Ruy Castro:"A genialidade e grandeza de Nelson ilibaram-no dos pecados"
Nelson Rodrigues (1912-1980) cresceu nas redações - e aí viveu todo o tipo de emoções. Iniciou-se aos 13 anos, no jornal do pai, A Manhã, depois na Crítica, onde seu irmão Roberto foi assassinado, em 1929; o crime acabou com o pai, que morreu de trombose dois meses depois. Durante o golpe que levou Getúlio Vargas ao poder, em 1930, o jornal foi destruído. Nelson, a mãe e os seus 12 irmãos chegaram a passar fome. A família deu a volta por cima, e fez de tudo um pouco nos jornais, de crónica desportiva a policial, de folhetins a legendagem (criativa) de banda desenhada. Ganhou fama de "tarado" e de "mal- dito" com as peças de teatro em que adultério, incesto ou lesbianismo faziam parte da trama - o que lhe valeu ser censurado pela ditadura brasileira, e, a cada vez que tal acontecia, uma campanha por si movida para a derrubar. Muito antes de se tornar comum, inovou ao ir para palco e integrar o elenco de Perdoa-Me por Me Traíres (1957), ao participar na TV, no primeiro programa de debate sobre futebol, Grande Resenha Facit, ou ainda com entrevistas com uma cabra como adereço (Cabra Vadia). Escreveu os argumentos de três telenovelas e no cinema fizeram 20 filmes a partir dos seus argumentos ou da adaptação de obras suas. O Brasil iria redescobri-lo com a biografia de Ruy Castro.

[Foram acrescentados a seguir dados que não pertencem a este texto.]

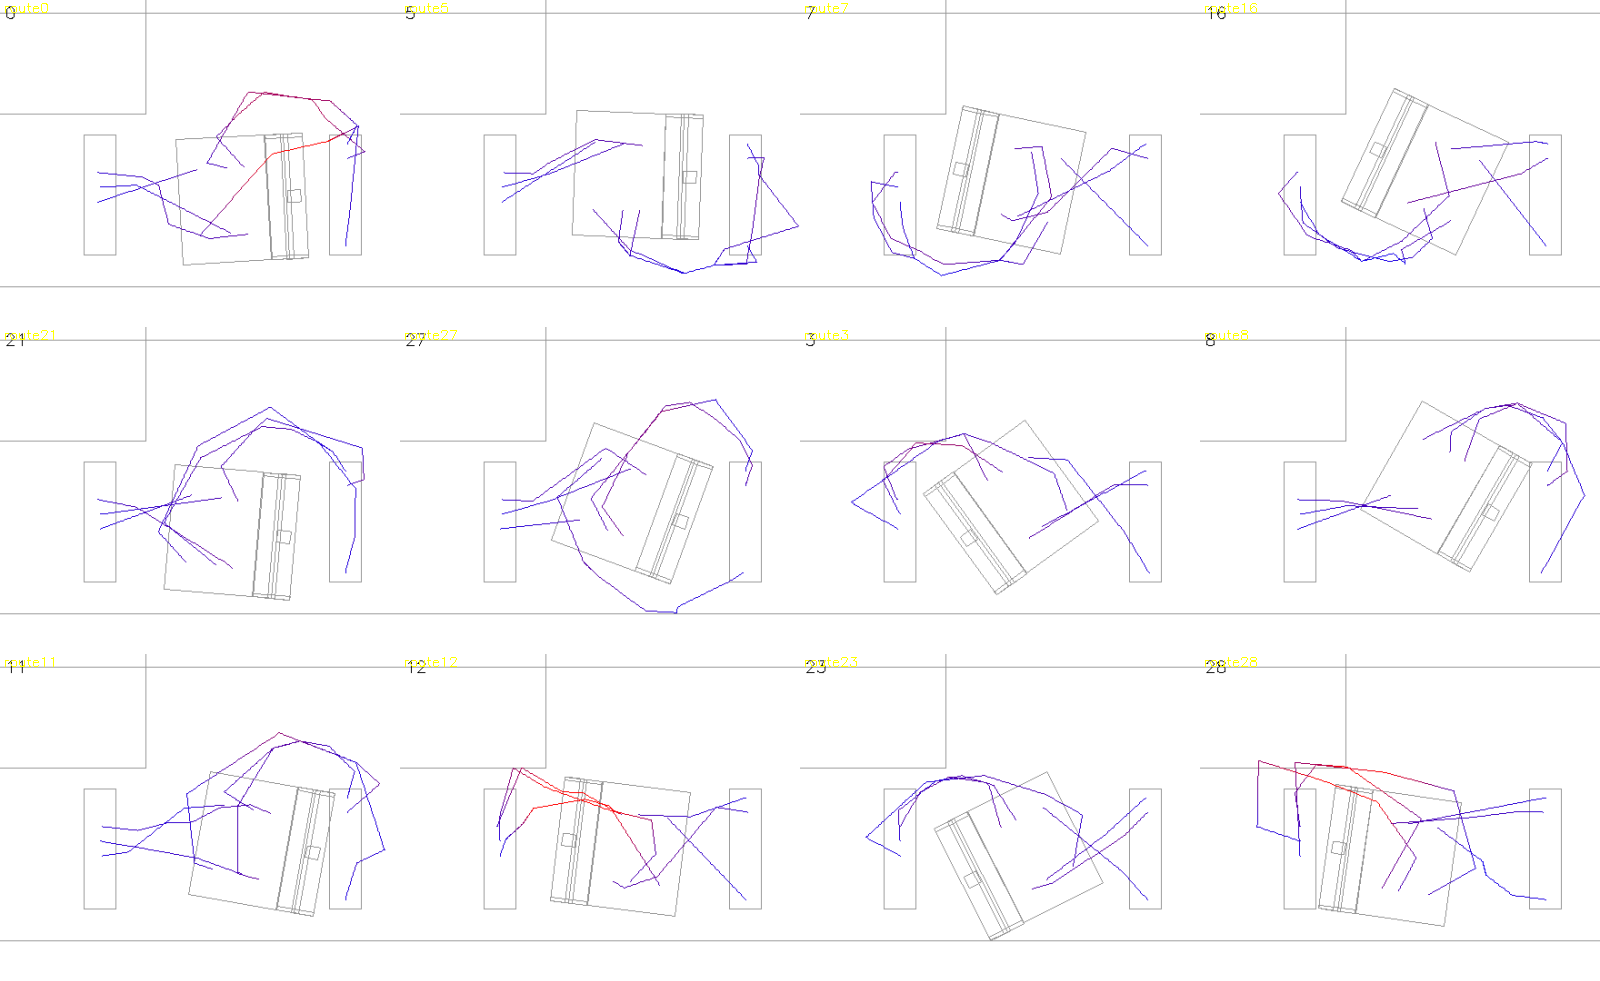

Este foi o seu segundo livro, e resulta de uma aturada investigação. Como surgiu a ideia de biografar Nelson Rodrigues?
Nasci praticamente lendo Nelson Rodrigues e o acompanhei por toda a minha vida de leitor. Quando ele mudava de jornal ou revista, eu ia atrás. E sempre tive grande curiosidade por sua vida. Quando estava no processo de escrever meu livro Chega de Saudade, em 1990, ocorreu-me que também poderia tentar biografar Nelson. Para isto, já contava com algumas vantagens: eu conhecera Nelson pessoalmente, embora não fosse amigo dele, e, aí, sim, era muito amigo de vários de seus amigos. Propus a ideia a Luiz Schwarcz, da Companhia das Letras, e ele aceitou de imediato. Assim, no dia seguinte em que pinguei o ponto final no livro sobre a bossa-nova, já comecei a mergulhar em Nelson.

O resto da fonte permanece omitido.